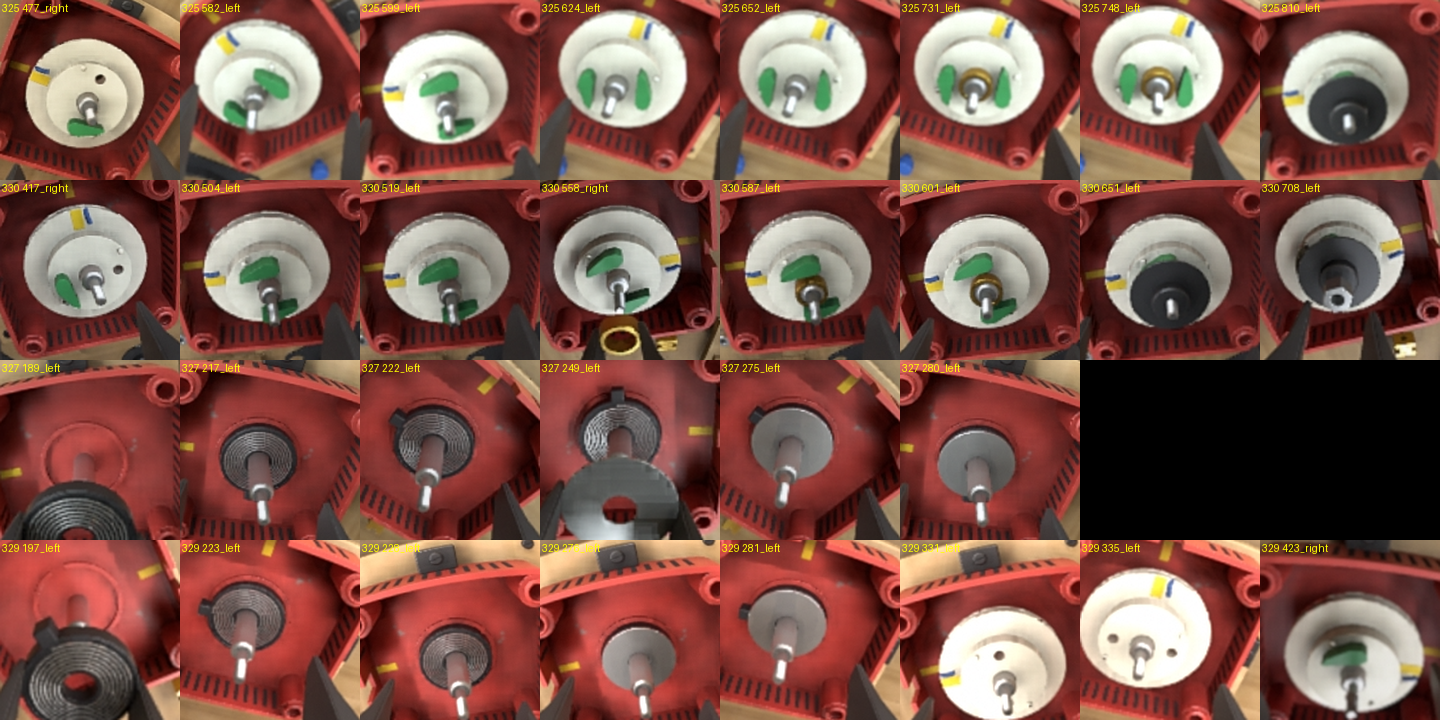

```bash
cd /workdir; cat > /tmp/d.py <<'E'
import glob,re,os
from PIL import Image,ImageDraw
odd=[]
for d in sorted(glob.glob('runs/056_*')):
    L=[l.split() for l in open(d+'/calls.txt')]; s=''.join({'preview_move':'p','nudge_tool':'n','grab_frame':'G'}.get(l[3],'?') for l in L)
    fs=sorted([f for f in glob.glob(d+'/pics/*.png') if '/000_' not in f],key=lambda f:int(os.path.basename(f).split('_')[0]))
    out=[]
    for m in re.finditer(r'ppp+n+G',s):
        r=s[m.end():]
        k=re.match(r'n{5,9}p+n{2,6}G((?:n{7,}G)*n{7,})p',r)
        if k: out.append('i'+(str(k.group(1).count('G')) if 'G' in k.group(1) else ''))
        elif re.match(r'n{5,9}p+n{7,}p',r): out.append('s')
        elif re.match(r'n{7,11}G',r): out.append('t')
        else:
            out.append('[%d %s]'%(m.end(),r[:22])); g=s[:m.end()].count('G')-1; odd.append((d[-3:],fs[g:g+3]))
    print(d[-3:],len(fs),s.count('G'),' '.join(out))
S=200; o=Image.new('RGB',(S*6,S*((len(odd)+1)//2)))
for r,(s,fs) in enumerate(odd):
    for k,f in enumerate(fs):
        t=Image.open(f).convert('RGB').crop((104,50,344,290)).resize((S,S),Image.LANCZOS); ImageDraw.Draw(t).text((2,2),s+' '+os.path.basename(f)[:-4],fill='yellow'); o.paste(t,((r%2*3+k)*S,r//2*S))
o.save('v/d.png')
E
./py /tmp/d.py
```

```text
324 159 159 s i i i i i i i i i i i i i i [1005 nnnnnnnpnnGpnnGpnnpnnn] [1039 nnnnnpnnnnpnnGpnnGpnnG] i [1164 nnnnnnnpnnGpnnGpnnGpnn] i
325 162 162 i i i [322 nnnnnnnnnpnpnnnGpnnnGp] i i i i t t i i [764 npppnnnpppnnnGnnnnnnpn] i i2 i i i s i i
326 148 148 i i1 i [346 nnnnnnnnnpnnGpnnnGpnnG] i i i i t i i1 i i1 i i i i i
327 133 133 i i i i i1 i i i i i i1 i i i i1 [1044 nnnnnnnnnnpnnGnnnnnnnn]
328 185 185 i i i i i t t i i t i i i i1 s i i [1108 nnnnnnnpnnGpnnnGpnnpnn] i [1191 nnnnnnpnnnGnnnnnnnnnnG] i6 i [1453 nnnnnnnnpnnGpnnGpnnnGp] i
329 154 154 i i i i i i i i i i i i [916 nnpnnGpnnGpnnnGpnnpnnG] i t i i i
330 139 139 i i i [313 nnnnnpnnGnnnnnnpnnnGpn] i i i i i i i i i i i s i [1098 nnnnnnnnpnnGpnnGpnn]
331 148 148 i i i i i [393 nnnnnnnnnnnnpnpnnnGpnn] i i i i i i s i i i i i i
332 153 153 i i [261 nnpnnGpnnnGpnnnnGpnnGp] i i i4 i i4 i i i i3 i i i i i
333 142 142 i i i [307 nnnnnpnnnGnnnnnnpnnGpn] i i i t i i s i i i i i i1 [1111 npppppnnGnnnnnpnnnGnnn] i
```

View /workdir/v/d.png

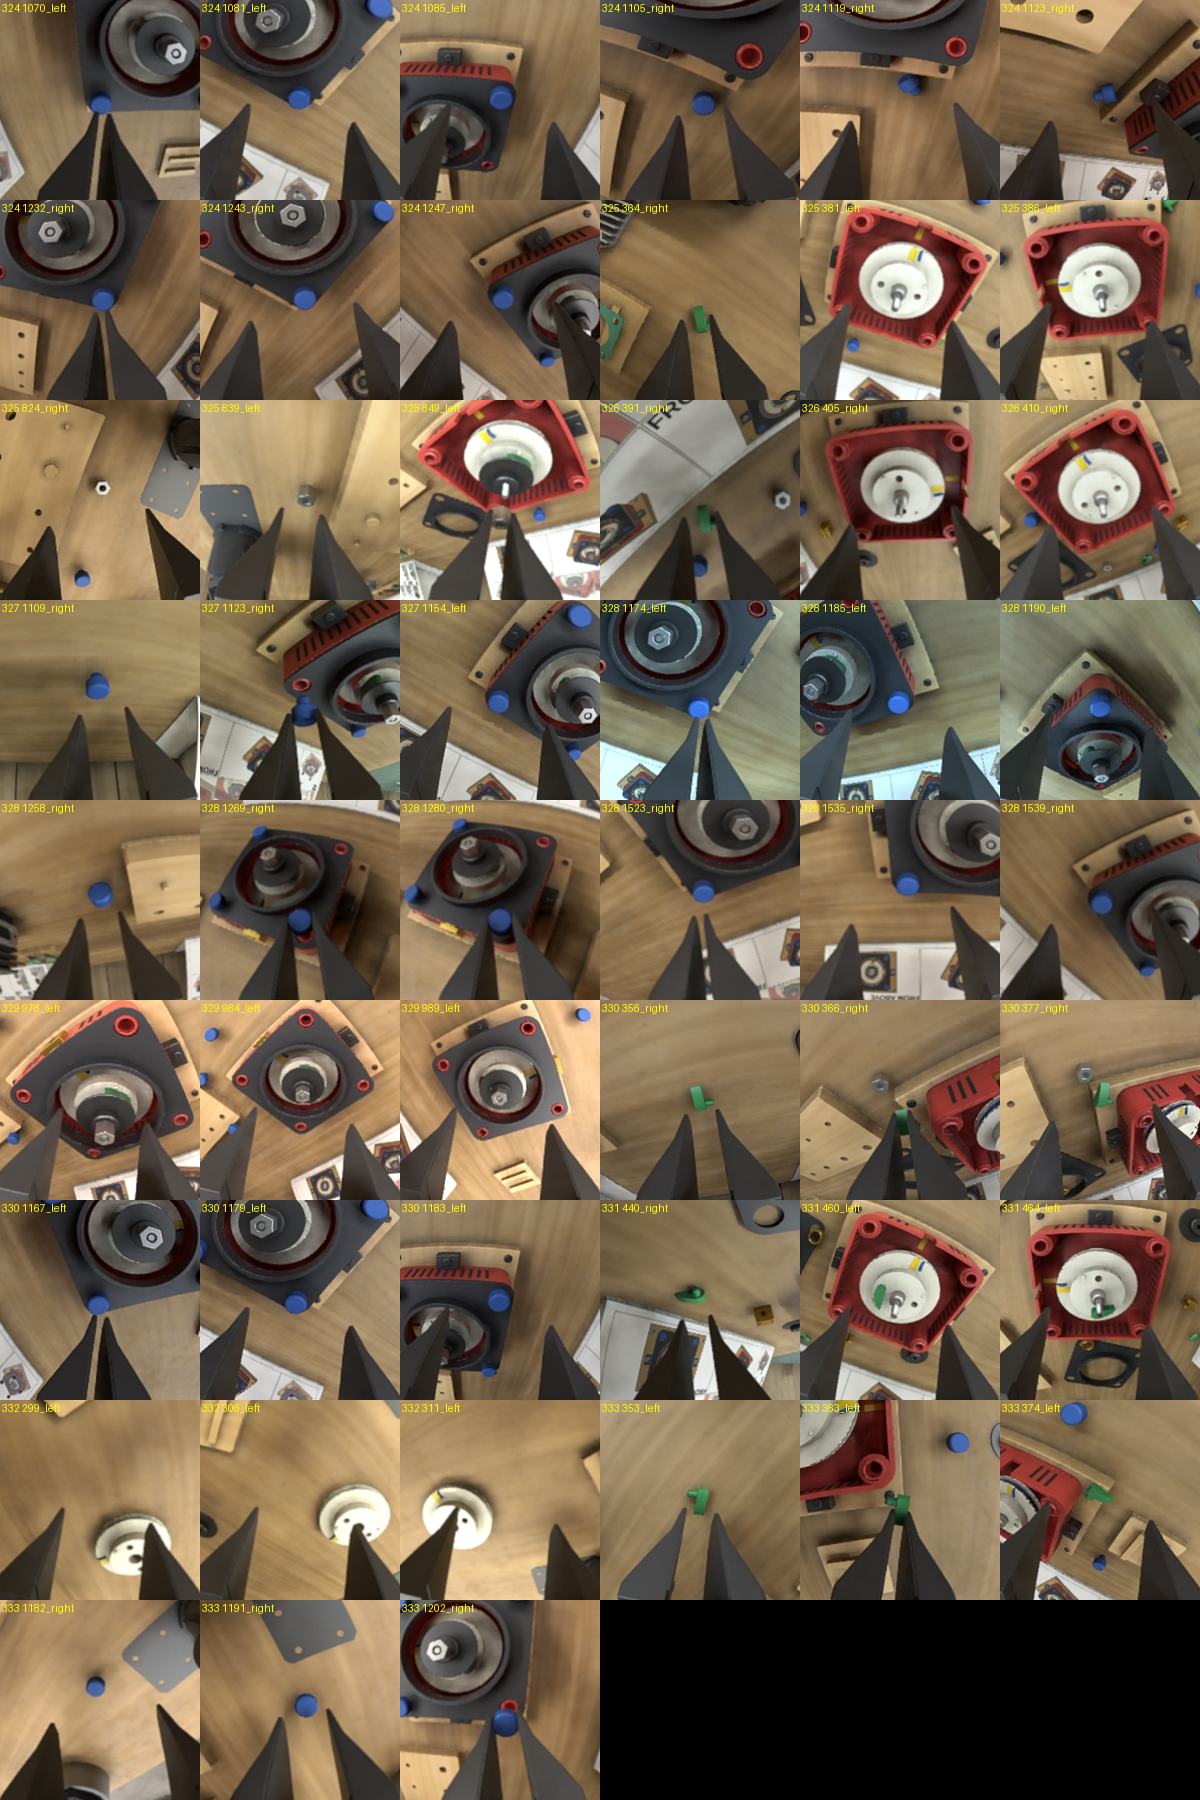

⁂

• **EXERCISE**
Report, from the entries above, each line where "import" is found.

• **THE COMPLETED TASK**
import glob,re,os
from PIL import Image,ImageDraw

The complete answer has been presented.